Peu à peu, Ricci est perçu par les Chinois lettrés comme un transmetteur du savoir encyclopédique de l'Occident. En 1601 il se fait inviter à la cour impériale de Pékin, en tant qu'ambassadeur des Portugais auprès de l'empereur Wanli, porteur d'une épinette, d'une mappemonde et de deux horloges à sonnerie. L'empereur l'autorise enfin à venir s'établir à Pékin à proximité de son palais et à y construire une résidence et une première église catholique. Tous ses frais sont pris en charge par le trésor public et, à sa mort, le 11 mai 1610, il a le privilège - jamais concédé jusqu'alors à un étranger - d'être enterré dans la Cité impériale. La Chine compte alors huit jésuites et 2 500 chrétiens.

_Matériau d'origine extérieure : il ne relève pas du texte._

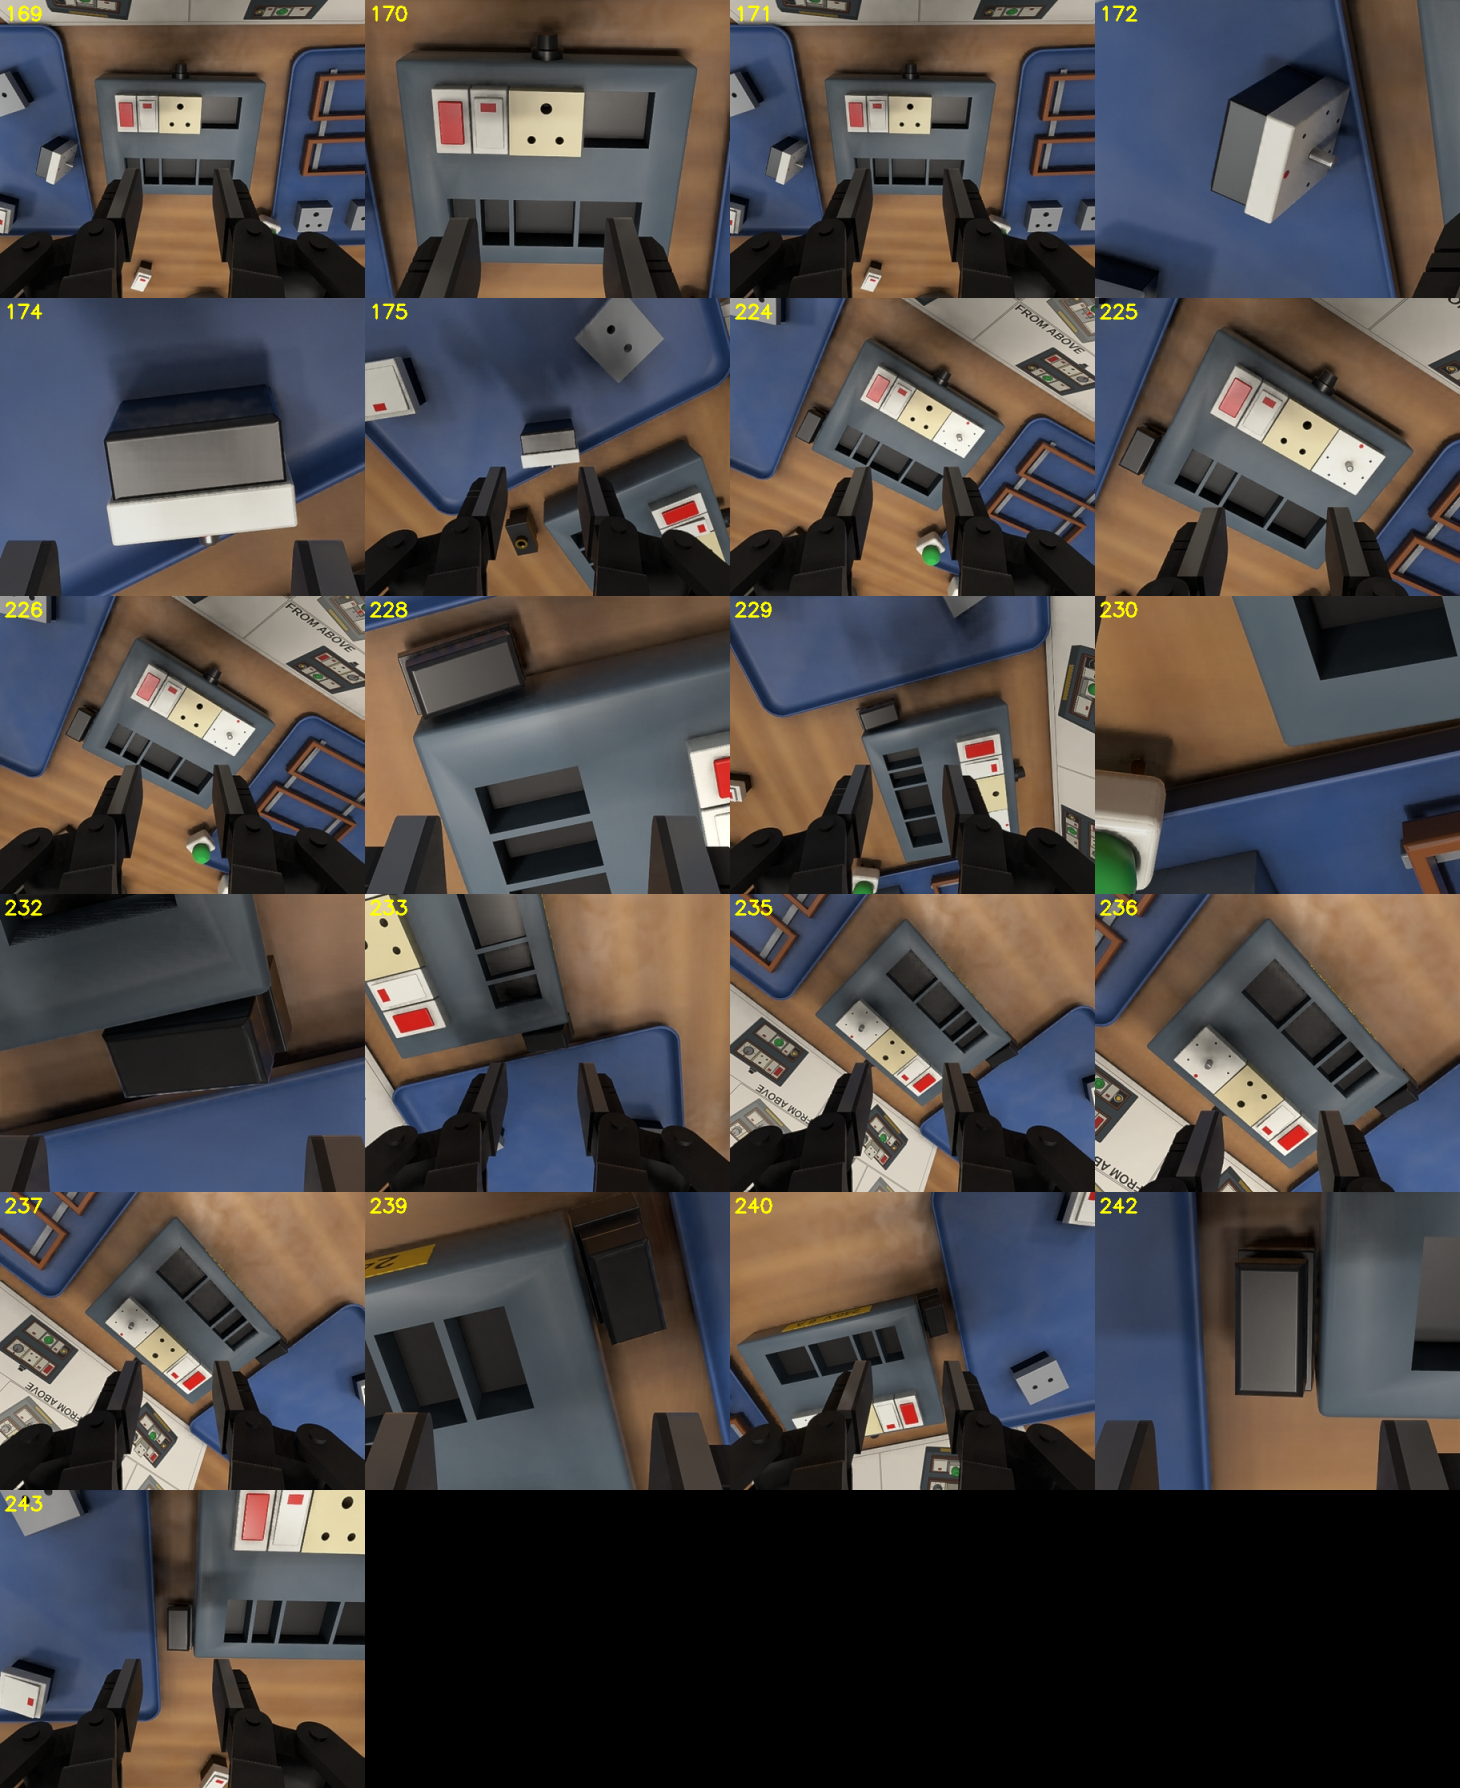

Ricci n'a pas lui-même accompli beaucoup de conversions, mais son rayonnement a entraîné les dirigeants confucéens vers un savoir de plus en plus pratique, et la plupart des grands lettrés garderont par la suite des contacts avec les jésuites. Ainsi la direction de l'Observatoire astronomique de Pékin et la révision du Calendrier chinois, achevée quelques années après la mort de Matteo Ricci, seront confiées aux jésuites qui poursuivirent son œuvre. La vaste documentation conservée dans l'ancien Observatoire astronomique de Pékin et l'inscription du père Matteo Ricci parmi les personnages les plus illustres de Chine témoignent aujourd'hui encore de la gratitude des Chinois pour la contribution apportée par le missionnaire jésuite et par ses confrères au progrès des connaissances humanistes et scientifiques dans leur pays. Et en 2010, les manuels chinois de mathématiques utilisent toujours ses travaux ! En France, son Histoire de l'expédition chrestienne au royaume de la Chine, suivie de la mission française à Pékin, ouvre la voie à ce qui deviendra la "sinologie".